Im zweiten Quartal verdiente die Gesellschaft mit 155 Mill. Euro ein Zehntel weniger als im Vorjahreszeitraum. Die größte deutsche Fondsgesellschaft spürte dabei die Marktunruhe: Insgesamt zogen Anleger 25,0 Mrd. Euro aus den Fonds ab. Der Abfluss entfällt mit 24,8 Mrd. Euro fast ausschließlich auf Geldmarktmandate, wo Investoren ihre Mittel kurzfristig anlegen. Auch fielen die Abflüsse überwiegend in den USA an, wo der Absatz von Geldmarktfonds im Mai in der gesamtem Branche tief ins Minus drehte. Zu Beginn des dritten Quartals sei ein Großteil der Mittel wieder zurückgekommen, sagte Finanzvorstand Claire Peel.
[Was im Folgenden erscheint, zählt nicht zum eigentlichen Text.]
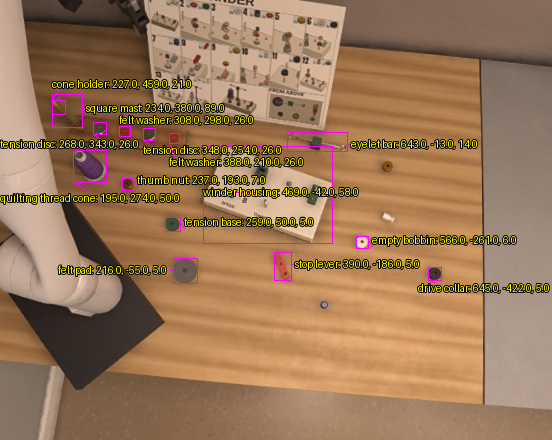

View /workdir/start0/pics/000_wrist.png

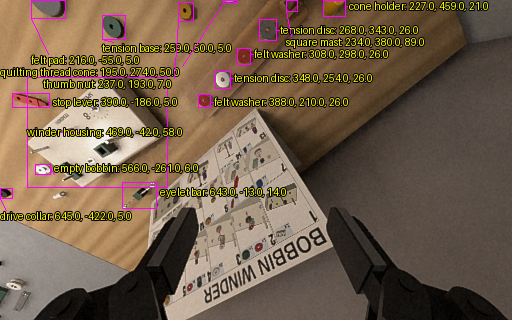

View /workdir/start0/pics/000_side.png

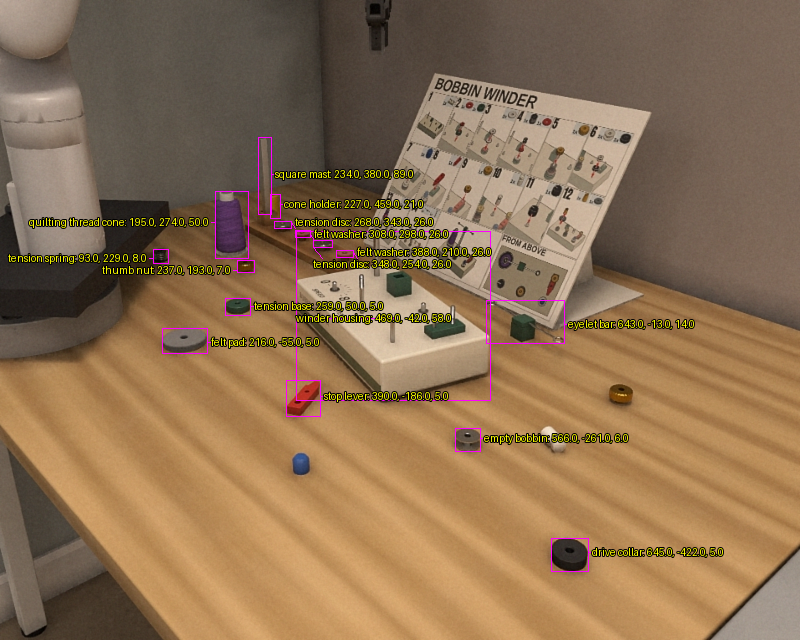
In Deutschland bewegt sich die DWS mit einem Abfluss von netto 0,3 Mrd. Euro nahe der Nullmarke. Privatanleger steuerten konzernweit netto 3,5 Mrd. Euro bei, auch weil Flaggschifffonds wie „Top Dividende“ und „Concept Kaldemorgen“ laut Finanzchefin Peel gefragt waren. Im Vertrieb könne die DWS stärker auf eine Kooperation mit der Deutschen Bank aufbauen, sagte Hoops. So könnte die DWS Angebote für die Liquiditätspolster von Firmenkunden unterbreiten oder mit Hilfe der Investmentbank die Anlageklasse Private Credit beleben.
Ringen um Nachhaltigkeit
Nach der jüngsten ESG-Razzia Ende Mai, bei der die Ermittler die Deutsche Bank und die DWS durchsuchten, müht sich die Fondsgesellschaft um Zuversicht: Das Unternehmen kooperiere vollumfänglich mit den Behörden, stehe aber weiterhin zu seiner ESG-Berichterstattung, sagte Hoops. Bei der Razzia gingen die Ermittler der Frage nach, ob mutmaßlich falsche ESG-Angaben als Prospektbetrug gewertet werden können. Im Zusammenhang mit den Ermittlungen habe die DWS für das zweite Quartal Kosten von ungefähr 30 Mill. Euro verbucht, erklärte Peel.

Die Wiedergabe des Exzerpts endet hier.